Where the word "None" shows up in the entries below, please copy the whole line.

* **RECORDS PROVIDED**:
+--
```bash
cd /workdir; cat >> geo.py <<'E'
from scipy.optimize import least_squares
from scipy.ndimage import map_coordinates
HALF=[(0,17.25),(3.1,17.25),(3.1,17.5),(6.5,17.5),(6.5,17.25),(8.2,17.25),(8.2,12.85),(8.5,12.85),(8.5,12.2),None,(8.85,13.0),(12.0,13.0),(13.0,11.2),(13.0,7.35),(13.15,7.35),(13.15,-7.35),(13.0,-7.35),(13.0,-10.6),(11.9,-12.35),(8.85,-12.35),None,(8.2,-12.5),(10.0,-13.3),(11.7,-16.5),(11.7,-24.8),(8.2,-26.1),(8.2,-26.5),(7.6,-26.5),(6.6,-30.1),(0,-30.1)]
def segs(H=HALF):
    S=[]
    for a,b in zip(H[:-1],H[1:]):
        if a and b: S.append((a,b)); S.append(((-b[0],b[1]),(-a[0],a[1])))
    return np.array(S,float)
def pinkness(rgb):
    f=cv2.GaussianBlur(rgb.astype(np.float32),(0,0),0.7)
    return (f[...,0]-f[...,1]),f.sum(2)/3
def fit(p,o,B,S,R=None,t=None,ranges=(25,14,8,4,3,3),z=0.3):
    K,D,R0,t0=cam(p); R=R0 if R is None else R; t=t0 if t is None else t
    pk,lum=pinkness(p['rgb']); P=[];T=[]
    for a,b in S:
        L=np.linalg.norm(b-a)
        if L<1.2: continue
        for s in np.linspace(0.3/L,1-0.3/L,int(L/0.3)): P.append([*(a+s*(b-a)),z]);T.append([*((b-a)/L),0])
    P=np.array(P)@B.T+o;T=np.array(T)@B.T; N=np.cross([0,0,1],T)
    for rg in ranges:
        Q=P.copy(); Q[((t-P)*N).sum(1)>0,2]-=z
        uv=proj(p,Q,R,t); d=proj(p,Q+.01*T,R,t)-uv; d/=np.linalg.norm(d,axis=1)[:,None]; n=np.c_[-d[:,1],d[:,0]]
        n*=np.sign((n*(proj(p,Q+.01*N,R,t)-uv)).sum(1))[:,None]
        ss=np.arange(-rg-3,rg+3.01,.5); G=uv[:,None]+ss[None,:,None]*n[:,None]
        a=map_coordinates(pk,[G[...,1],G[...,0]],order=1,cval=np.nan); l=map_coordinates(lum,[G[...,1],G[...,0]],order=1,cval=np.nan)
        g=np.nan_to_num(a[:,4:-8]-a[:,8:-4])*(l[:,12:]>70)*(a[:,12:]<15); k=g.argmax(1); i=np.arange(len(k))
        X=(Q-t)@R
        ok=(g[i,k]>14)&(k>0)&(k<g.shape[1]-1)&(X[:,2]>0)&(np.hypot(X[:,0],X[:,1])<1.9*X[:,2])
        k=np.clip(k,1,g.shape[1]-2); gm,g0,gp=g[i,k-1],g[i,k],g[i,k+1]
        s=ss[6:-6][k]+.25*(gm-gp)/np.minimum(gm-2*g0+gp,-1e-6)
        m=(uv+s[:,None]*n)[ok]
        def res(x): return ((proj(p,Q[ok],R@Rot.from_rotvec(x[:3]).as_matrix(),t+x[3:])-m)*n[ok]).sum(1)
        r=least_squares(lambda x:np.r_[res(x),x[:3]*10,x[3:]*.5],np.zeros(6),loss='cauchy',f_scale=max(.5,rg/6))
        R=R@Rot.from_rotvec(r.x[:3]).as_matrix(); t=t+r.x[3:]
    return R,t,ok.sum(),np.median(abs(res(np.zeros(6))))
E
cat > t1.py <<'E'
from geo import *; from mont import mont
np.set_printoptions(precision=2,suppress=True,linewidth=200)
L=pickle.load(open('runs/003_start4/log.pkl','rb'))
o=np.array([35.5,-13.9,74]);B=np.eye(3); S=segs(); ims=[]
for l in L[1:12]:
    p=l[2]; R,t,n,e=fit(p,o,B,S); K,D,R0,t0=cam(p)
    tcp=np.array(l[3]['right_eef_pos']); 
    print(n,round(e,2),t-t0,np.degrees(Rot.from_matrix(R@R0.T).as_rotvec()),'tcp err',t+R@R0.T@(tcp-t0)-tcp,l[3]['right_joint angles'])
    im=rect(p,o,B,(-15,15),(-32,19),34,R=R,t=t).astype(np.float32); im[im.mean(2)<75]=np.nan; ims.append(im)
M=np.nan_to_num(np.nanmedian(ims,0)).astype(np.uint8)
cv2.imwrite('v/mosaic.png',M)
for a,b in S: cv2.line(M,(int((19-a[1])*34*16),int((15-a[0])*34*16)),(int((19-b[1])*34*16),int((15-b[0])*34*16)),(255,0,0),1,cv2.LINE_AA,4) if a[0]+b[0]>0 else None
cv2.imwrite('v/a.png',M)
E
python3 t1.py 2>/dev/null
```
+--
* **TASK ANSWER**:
HALF=[(0,17.25),(3.1,17.25),(3.1,17.5),(6.5,17.5),(6.5,17.25),(8.2,17.25),(8.2,12.85),(8.5,12.85),(8.5,12.2),None,(8.85,13.0),(12.0,13.0),(13.0,11.2),(13.0,7.35),(13.15,7.35),(13.15,-7.35),(13.0,-7.35),(13.0,-10.6),(11.9,-12.35),(8.85,-12.35),None,(8.2,-12.5),(10.0,-13.3),(11.7,-16.5),(11.7,-24.8),(8.2,-26.1),(8.2,-26.5),(7.6,-26.5),(6.6,-30.1),(0,-30.1)]
def fit(p,o,B,S,R=None,t=None,ranges=(25,14,8,4,3,3),z=0.3):
    K,D,R0,t0=cam(p); R=R0 if R is None else R; t=t0 if t is None else t
        uv=proj(p,Q,R,t); d=proj(p,Q+.01*T,R,t)-uv; d/=np.linalg.norm(d,axis=1)[:,None]; n=np.c_[-d[:,1],d[:,0]]
        n*=np.sign((n*(proj(p,Q+.01*N,R,t)-uv)).sum(1))[:,None]
        ss=np.arange(-rg-3,rg+3.01,.5); G=uv[:,None]+ss[None,:,None]*n[:,None]
        m=(uv+s[:,None]*n)[ok]
for a,b in S: cv2.line(M,(int((19-a[1])*34*16),int((15-a[0])*34*16)),(int((19-b[1])*34*16),int((15-b[0])*34*16)),(255,0,0),1,cv2.LINE_AA,4) if a[0]+b[0]>0 else None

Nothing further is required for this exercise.